While a majority the world is not out of the COVID woods for a spell yet, at least we can look forward to 2021 being hopefully better than the year we just lived through. Some trash is going to a dumpster (or at least being kicked to a curve though we all know we here in the USA are cursed with a bad penny and an offspring that came with it) and we can brush our hands of that toxic dirt. In the words of Michael Bruce (and recited by Vincent Furnier) though "We still have a long way to go."

Entering 2021, I am now back into the steady paycheck world. Working in a trade that I didn't plan to be in but enjoying it very much. As this new year progresses, I plan to become an expert at that gig (as I've learned over the past couple of months, the world needs really good vacuum repairmen. I've now seen the mess a person can do after consulting a YouTube DIY video of something they should've left to a professional. It's my job to fix their damaged done. People think you're performing some sort of magic when things are remedied.)

Setting out to do in 2021
  • To learn more about painters I enjoy and how they went about creating their works. And learn to paint. Watercolors to start.
  • To learn how to develop color film. Shooting film is a spendy habit as it is and sending it to the lab just adds to it. I've developed black and white film before but never color. Also, this year, I want to develop some black & white film in alternate solutions like caffenol.
  • Think up a couple photography projects and make them happen.
  • Picking up more CLA skills and bringing back to life twice as many film cameras than I did in 2020. I just know simple basics so far.
  • Make a couple trips to the mountains. Make even more to the ocean.
  • Play guitar for at least a bit most days. Have some songs come out it. Find some people to play said songs with. Even if live shows don't become a thing, being made in a room where live sounds are being made is essential to my well being.
  • Write more again. That has really fallen by the wayside for some years.
  • Finding copies of the Cheater Slicks Refried Dreams and Don't Like You on vinyl somewhere out in the wild. The former I used to have but met its demise one night after crashing onto a cement basement floor in Michigan and scattering into a few pieces. The latter I only have on CD.
  • Take a lot of walks with my wife. She rules.
  • Visiting with my kids. Both them getting here in NC when they can and me up there in MI where they are leading their adult lives when I can. They both rule.
  • Learn Spanish beyond the semester I took in high school.
  • Not attending any funerals. I wish for that all those near and dear to me don't pass in 2021.
  • And, what I feel is the big pièce de résistance, getting Bancroft Records out of mothballs for over a decade. I got a couple things in the taking stages already. After all the details are situated and finances crunched, more will follow.
When it's all said and done, there was a lot of time to absorb music in 2020. There was A LOT of music that came out in 2020 too. In alphabetical order, here's 30 things from the year I really enjoyed listening to quite a bit.
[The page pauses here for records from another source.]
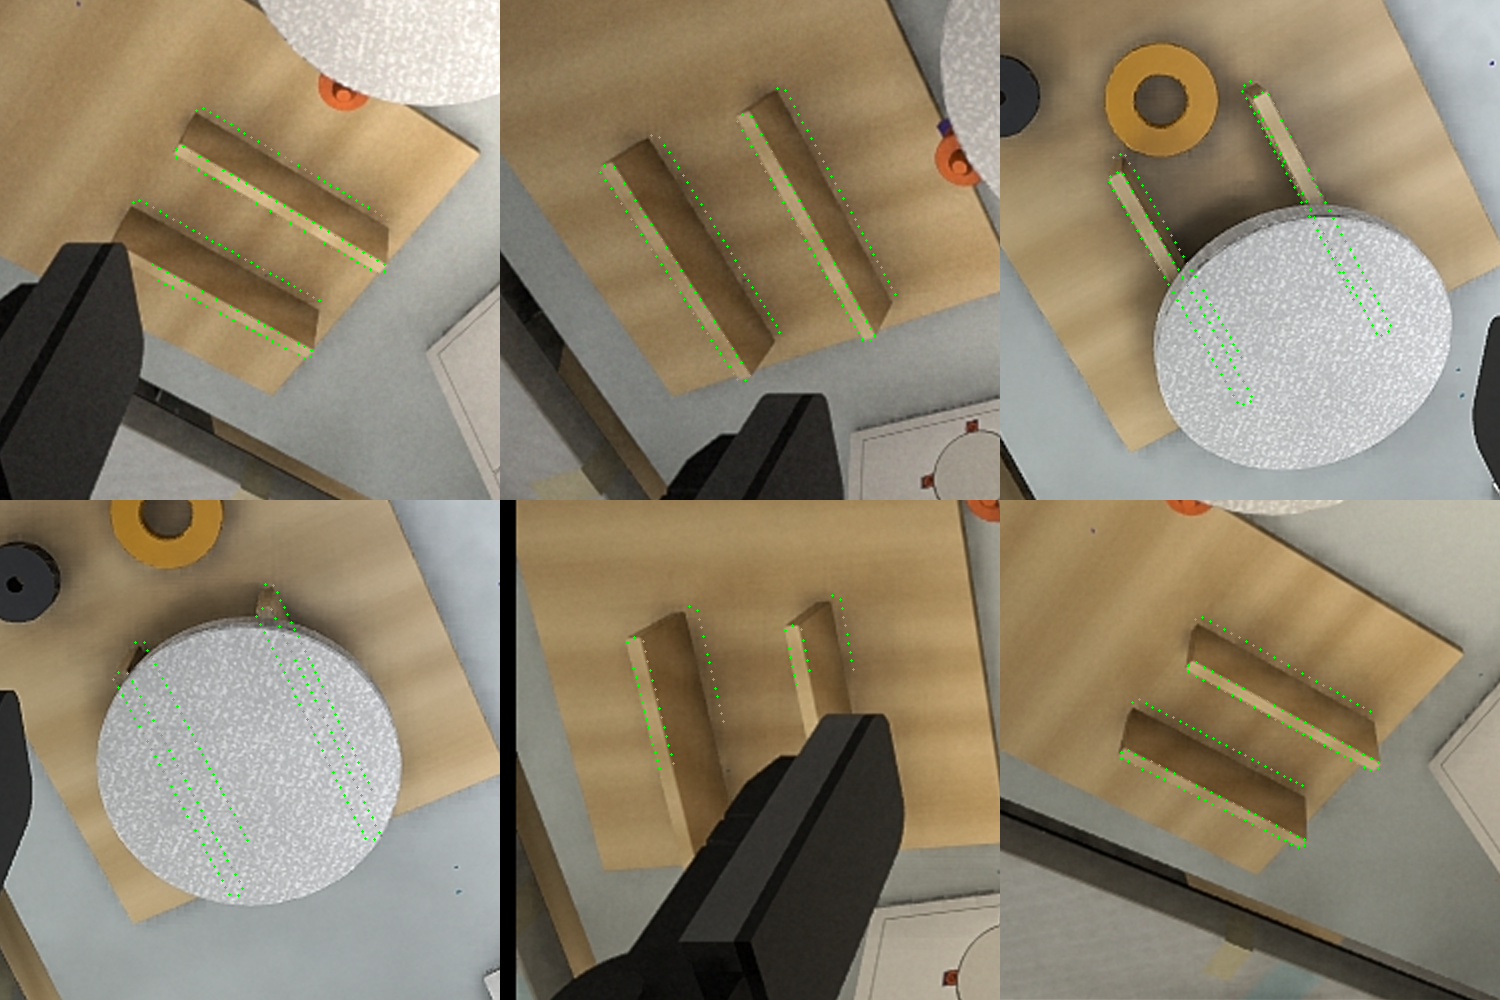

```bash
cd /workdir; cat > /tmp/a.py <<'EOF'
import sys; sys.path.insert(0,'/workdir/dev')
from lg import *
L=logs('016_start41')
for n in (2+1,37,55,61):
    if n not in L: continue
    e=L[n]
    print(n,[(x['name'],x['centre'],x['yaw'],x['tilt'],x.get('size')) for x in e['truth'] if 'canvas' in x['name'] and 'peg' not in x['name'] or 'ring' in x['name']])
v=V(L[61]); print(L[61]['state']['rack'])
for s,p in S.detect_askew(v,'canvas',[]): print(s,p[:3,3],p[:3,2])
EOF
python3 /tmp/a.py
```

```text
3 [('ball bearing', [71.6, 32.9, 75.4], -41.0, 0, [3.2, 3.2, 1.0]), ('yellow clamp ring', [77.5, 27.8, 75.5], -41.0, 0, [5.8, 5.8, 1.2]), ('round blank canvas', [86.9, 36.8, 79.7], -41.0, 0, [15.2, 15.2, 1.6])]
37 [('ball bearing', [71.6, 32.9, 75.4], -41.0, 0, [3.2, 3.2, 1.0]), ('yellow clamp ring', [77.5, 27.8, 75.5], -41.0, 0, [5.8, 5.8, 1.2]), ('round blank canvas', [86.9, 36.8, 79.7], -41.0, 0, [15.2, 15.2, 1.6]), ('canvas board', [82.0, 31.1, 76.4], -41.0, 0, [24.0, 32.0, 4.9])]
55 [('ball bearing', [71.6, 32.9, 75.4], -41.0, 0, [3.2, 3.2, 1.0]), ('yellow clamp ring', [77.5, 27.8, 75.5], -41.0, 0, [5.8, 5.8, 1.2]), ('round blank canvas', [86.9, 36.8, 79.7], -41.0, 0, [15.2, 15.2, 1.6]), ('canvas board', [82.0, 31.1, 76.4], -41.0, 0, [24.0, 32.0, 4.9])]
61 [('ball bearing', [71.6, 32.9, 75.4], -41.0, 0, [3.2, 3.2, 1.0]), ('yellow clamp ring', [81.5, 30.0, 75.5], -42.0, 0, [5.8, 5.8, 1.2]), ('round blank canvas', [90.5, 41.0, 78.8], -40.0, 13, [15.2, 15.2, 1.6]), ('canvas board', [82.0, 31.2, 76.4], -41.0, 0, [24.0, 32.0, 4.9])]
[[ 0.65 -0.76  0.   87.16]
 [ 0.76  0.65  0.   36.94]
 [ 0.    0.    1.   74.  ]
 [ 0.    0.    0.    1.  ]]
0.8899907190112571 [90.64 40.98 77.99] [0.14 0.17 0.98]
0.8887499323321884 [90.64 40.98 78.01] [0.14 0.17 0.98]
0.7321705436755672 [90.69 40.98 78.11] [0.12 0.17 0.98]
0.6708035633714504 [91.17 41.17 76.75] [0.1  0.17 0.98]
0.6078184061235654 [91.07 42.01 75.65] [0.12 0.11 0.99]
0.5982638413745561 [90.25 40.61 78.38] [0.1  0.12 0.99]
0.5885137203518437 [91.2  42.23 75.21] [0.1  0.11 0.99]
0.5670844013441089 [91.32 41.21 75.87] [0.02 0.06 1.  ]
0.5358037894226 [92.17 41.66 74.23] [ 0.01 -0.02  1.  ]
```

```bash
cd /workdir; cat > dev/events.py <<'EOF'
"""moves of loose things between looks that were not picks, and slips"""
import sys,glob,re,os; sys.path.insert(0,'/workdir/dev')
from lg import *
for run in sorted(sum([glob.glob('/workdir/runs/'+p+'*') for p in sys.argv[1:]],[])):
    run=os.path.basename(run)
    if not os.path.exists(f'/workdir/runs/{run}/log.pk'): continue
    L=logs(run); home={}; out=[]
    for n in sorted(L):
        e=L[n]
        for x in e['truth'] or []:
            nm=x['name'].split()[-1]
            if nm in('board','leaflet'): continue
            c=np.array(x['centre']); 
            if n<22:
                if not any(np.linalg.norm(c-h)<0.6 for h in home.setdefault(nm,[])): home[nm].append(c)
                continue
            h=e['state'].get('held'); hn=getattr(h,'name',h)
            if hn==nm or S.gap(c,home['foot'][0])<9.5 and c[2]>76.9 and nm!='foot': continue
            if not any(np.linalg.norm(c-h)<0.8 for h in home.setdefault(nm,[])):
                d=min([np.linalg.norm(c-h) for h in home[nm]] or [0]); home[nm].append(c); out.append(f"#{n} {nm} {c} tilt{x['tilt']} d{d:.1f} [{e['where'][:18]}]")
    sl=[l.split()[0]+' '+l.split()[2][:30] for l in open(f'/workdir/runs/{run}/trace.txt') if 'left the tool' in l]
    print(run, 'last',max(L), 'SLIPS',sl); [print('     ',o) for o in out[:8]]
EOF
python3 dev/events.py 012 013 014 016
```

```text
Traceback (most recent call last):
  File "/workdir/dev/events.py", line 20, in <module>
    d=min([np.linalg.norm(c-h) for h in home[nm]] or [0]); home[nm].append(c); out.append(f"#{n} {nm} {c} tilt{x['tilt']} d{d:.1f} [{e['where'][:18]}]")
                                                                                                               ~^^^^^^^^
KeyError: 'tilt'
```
ASTUTE PALATE- s/t: Ever go out to the farmland, much on liberty caps and then study the land for how music should sound once back to the city? If Astute Palate, comprised of members of Writhing Squares, Lantern and Clockcleaner (along with David Nance lending a hand), ever did, they returned to paved roads with an idea of psych-country that's feasting on as much punk of the proto sort as it is early college rock's diet of Neil & Crazy Horse. (Richie Records)

The Beauticians - s/t : Analog synths, wiry guitar lines, dark humor and uncomfortable, wild eyed stares. The Beauticians of an age where the grew up with the "New Detroit" happening around then but have a whirr of the rattled and frayed parts of the city that still stoically stand. (The Beauticians)


BRANDY - The Gift Of Repetition: Cats from bands such as Running and Pampers bond in affection for the rhythmic pounding of a jackhammer. Then they take it to the garage and make roached out art punk with it. (Total Punk)


CELEBRITY HANDSHAKE - No Space/No Time: These troglodytes from Maine make a grunt and howl perfect to clear out a party. Those who stick around because they want to hear more of the record are the type of people that are the best to party with anyway. (Eastern Prawn)


CHRONOPHAGE - The Pig Kiss'd: Its not uncommon for me to text random hot takes to my kids. The following to my oldest recently.
This new @chrono_station album smokes every single Protomartyr record.
Other than a few possibly similar references points though, it's not like Chronophage sound anything like Protomartyr though. I dig Protomartyr just fine and all that but things here are sounds quite intimate & defiant and not so much glowering & magniloquent. (Cleta Patra)


THE COWBOYS - Room Of Clons: The previous Cowboys album, The Bottom Of A Rotten Flower, was two sides of loud pop brilliance. They've stepped it into several directions here. Moments like the late 60s Kinks and/or the Move on some songs. Straight up moody new wave and black light illuminated indie rock on others. And it all gels so finely. (Feel It Records)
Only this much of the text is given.